5. Physical altercations existed
While there are many contradictory stories surrounding the allegations of physical altercations, the report discovered one instance where Beckman possibly held down a player in what some described as a fight, while others didn’t. The report concluded that the force was appropriate.
Beckman also said he didn’t believe in hamstring injuries. Whether or not he was joking, players took the statements as reality, causing a culture where players were afraid of reporting hamstring injuries to the training staff.
6. Athletic trainers left because of student-athlete treatment
There were several athletic trainers who left the program, citing that Beckman was hard to work with. Beckman would try to interfere with medical decisions on injuries, as well as encouraging players not to report injuries.
There were six athletic trainers for the football team from 2012 to 2015, and five of the six were hired under Beckman.
Interim AD Paul Kowalczyk took over control of sports medicine in Aug. 2015 amidst the allegations of mistreatment by coaches and team trainers.
7. Treatment methods for spine, neck and head injuries were questionable
The report said Beckman also tried to intervene with more serious injuries. Beckman suggested that players with spine neck and head injuries were fine, and urged them to play. Beckman referenced his own neck injuries in college that he played through to foster a culture of toughness and playing through injury.

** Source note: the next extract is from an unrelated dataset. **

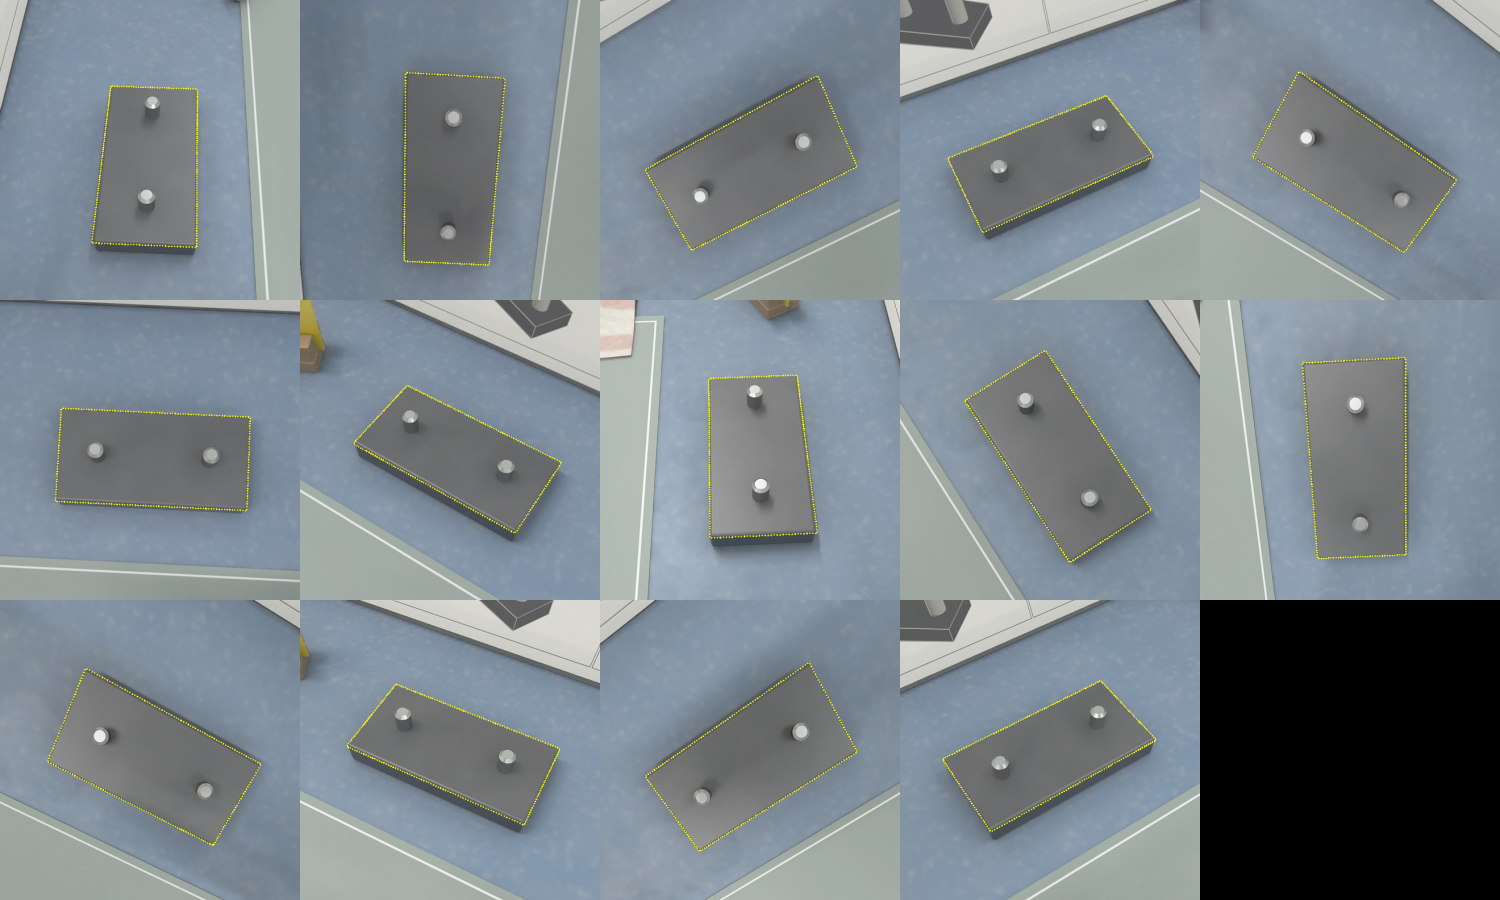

One of Beckman’s players suffered a spine injury and was told by Beckman to “move his head” while lying on the field after the injury.
8. Mike Thomas was not associated with mistreatment
Thomas was not knowingly associated with any of the mistreatment for either program. Regardless, interim Chancellor Barbara Wilson made the decision to fire Thomas, citing that he was a “distraction.” Thomas’ buyout will cost the University $2.5 million.
“I understand the chancellor’s viewpoint that my continued presence may create an ongoing distraction for our students, coaches and staff, and I accept the situation.” said Mike Thomas in a statement Monday.
9. Former athletic trainer Toby Harkins agreed with Beckman’s philosophy
Beckman’s culture of belittling injuries was further supported by Toby Harkins. Harkins was the athletic trainer who most agreed to Beckman’s philosophy. Harkins was let go by the university after not being liscensed by the state of illinois in his first eight months. Harkins helped belittle the injury and make it a dangerous environment for players.
10. Assistant football coaches were found in opposition to Beckman’s philosophy
The report said that assistant coaches were not found of any wrongdoing. The only situations cited were those of misunderstanding between the coaches and players, or the actions had little to no impact.